Le squelette de Big John

Matthias Fekl, créée le 03-10-2021

"Je vous conseille d’aller rue des Archives à Paris, où la Galerie du Marais expose dans une boutique pop-up le squelette de Big John. Ce sont les os d’un tricératops géant que vous pourrez y voir, vieux de 66 millions d’années. C’est tout à fait spectaculaire. Il sera bientôt vendu aux enchères, dépêchez-vous donc d’aller le voir, il y sera jusqu’au 15 octobre. Pour les jeunes archéologues en herbe, ou les moins jeunes qui ont rêvé devant Jurassic Park ou Indiana Jones, c’est très émouvant, très beau, courez-y."
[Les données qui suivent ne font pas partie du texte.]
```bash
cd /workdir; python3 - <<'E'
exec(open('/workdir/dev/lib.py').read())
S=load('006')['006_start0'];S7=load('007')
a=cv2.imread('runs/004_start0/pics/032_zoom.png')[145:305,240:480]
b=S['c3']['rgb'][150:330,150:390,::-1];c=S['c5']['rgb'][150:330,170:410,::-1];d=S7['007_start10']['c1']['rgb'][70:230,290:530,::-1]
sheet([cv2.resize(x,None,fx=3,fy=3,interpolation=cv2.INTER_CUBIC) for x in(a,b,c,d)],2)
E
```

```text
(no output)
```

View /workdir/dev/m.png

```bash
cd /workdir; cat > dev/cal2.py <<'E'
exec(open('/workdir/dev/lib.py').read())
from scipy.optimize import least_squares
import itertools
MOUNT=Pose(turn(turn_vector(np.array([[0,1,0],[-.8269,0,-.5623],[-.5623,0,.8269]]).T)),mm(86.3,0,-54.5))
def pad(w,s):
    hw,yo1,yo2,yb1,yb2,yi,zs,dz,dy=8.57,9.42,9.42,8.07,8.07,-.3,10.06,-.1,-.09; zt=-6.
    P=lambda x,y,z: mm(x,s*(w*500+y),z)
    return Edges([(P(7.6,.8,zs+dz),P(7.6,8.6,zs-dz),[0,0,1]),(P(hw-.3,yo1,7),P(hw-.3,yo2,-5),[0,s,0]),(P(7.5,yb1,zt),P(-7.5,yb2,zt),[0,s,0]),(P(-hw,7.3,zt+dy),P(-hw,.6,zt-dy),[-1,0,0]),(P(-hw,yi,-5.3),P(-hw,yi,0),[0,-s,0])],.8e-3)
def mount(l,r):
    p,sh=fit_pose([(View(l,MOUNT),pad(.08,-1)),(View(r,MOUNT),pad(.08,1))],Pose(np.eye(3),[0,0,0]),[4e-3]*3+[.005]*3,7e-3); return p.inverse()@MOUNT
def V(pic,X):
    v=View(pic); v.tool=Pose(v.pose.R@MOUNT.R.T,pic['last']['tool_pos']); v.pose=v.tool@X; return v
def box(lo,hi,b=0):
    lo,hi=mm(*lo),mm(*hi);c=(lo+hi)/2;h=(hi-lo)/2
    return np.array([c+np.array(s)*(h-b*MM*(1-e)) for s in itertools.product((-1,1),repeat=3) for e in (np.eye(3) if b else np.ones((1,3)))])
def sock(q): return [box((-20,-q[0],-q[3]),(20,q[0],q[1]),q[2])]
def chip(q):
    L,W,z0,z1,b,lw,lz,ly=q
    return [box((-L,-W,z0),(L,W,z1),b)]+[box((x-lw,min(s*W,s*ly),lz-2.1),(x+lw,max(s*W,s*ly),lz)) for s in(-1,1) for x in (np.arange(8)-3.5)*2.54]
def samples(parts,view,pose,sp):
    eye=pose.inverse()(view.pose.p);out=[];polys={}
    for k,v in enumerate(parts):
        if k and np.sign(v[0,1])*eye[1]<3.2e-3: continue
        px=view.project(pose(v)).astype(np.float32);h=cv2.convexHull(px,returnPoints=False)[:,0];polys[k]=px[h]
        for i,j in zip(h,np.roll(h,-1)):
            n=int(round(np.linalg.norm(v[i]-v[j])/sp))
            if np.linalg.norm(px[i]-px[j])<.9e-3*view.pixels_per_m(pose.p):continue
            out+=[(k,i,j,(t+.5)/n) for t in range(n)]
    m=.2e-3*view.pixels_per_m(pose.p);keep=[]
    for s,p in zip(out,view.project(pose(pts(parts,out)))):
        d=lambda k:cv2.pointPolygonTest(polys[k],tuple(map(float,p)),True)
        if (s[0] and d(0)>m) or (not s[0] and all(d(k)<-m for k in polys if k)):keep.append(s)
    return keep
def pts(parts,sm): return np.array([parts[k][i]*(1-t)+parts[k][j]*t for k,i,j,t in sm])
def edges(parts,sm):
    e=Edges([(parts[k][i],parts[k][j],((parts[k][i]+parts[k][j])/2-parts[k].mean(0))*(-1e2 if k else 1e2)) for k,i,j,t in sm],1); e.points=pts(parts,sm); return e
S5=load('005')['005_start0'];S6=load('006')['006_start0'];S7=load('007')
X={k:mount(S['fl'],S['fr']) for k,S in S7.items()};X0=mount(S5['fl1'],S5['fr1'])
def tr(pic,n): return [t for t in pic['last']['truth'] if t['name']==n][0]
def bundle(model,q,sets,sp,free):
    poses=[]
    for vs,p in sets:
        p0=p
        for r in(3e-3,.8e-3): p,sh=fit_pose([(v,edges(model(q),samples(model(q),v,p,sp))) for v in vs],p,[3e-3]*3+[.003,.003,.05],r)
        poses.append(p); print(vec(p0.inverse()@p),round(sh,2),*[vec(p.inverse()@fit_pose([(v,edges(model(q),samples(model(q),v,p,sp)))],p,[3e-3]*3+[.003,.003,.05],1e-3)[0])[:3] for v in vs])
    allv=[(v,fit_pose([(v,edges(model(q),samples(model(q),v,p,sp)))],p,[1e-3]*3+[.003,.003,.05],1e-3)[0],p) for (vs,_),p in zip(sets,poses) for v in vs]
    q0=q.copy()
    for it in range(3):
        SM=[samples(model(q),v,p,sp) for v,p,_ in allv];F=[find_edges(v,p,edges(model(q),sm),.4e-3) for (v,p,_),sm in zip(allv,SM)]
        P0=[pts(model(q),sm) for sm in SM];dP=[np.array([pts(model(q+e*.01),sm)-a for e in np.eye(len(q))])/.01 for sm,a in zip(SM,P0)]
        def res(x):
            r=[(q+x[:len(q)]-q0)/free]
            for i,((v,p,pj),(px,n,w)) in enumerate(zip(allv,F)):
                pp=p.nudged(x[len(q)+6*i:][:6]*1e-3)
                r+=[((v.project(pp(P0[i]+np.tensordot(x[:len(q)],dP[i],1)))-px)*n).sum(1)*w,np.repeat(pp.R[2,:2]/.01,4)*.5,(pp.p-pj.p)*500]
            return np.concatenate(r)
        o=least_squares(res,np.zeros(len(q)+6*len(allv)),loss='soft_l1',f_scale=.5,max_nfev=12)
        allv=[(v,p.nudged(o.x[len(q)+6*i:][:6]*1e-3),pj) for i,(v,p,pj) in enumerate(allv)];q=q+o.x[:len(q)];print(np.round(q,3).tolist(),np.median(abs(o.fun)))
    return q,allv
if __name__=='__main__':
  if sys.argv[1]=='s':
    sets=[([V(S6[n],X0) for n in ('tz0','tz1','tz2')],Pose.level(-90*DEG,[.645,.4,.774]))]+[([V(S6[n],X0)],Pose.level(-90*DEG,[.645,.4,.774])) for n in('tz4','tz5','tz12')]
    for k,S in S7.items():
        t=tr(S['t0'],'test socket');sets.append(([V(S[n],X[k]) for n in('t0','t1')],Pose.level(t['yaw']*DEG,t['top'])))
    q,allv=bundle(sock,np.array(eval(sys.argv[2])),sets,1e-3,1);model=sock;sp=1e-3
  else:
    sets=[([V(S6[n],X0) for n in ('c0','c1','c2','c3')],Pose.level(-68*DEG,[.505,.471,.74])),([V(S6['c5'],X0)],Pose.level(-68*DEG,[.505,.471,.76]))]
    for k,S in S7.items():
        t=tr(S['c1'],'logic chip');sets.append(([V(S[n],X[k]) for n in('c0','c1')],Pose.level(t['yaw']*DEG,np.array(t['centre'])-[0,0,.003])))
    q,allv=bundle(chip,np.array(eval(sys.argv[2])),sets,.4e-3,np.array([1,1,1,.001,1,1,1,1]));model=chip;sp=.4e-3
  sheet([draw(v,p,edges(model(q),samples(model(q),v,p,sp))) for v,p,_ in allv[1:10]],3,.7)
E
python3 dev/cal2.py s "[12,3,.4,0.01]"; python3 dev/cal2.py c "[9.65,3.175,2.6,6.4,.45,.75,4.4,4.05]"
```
Les puissances mondialisées - Repenser la sécurité internationale

Nicole Gnesotto, créée le 26-09-2021

"Je reviens à la géopolitique pour vous recommander le dernier ouvrage de Bertrand Badie. J’ai déjà recommandé d’autres livres de ce grand professeur de science politique ici, notamment parce que sa pensée est assez iconoclaste, par rapport aux thèses prégnantes en France et plus généralement en Occident. Il est par exemple très mal vu au Quai d’Orsay, puisque l’une de ses thèses est de dire que la géopolitique est terminée, que dans la mondialisation, se fonder sur les territoires, les souverainetés nationales et les rapports de force pour penser la sécurité internationale, c’est se tromper de sujet. Les grands défis sont mondiaux ne se traitent pas avec des moyens militaires. Sa pensée peut très bien être contestée, je suis personnellement en désaccord sur plusieurs points, mais je reconnais que chaque fois que j’ai lu un livre de Bertrand Badie, il m’a fait réfléchir."